9.  Cut a door face K from thin cardstock.  Glue it evenly over the face of faux door E.  Use a medium ball stylus to “draw” over the cut edges of the faux door front to soften them.
10.  Sand all edges soft with fine sandpaper.
11.  Using a 1/8” round paper punch, punch out 5 rounds from matboard.  Glue these door knobs to the door and drawers, placed as shown.
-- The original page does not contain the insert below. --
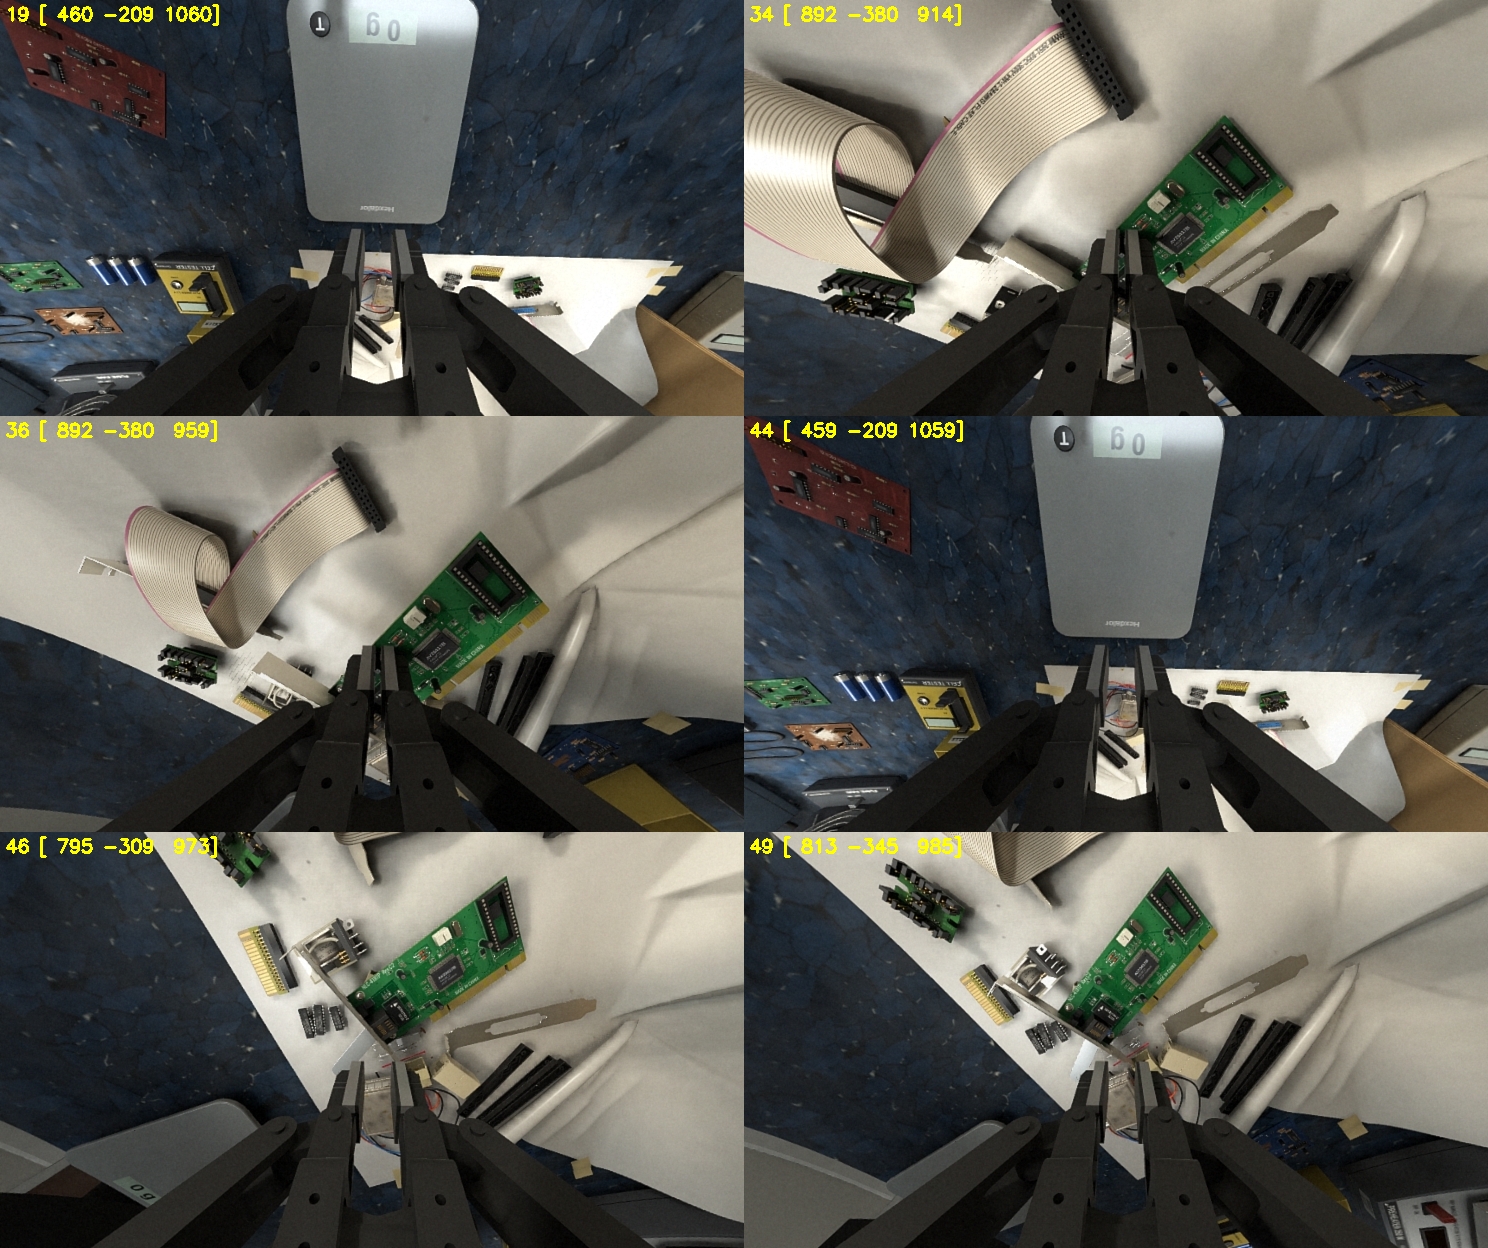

12.  After all glue is thoroughly set paint the whole piece, including the drawer if you have cut it out, with one or two coats of raw sienna acrylic paint.  Let paint dry thoroughly, not just dry to the touch…this is very important…if you are impatient; use a heat gun to speed up the drying.   Make an antiquing mixture of half and half Delta’s Gel Stain Medium & Burnt Umber Acrylic Paint.  Apply the mixture with a brush and let set for a minute or two; gently rub & blot off the still damp mixture with a soft cloth to achieve a very old and used wood look.  More age can be added by stippling on the antiquing mixture with a tiny segment of a sea sponge.  When everything is completely dry, buff to a sheen with a clean, soft cloth.
13.  Insert faux drawer with a bit of glue, letting it extend out as much as desired.
14.   Note:  If you are so inclined you could make the side door functioning too, adding shelves to hold supplies.





WORK TABLE TOP ACCESSORIES




      The three bowls are acorn tops, sanded to lay flat and lightly glazed.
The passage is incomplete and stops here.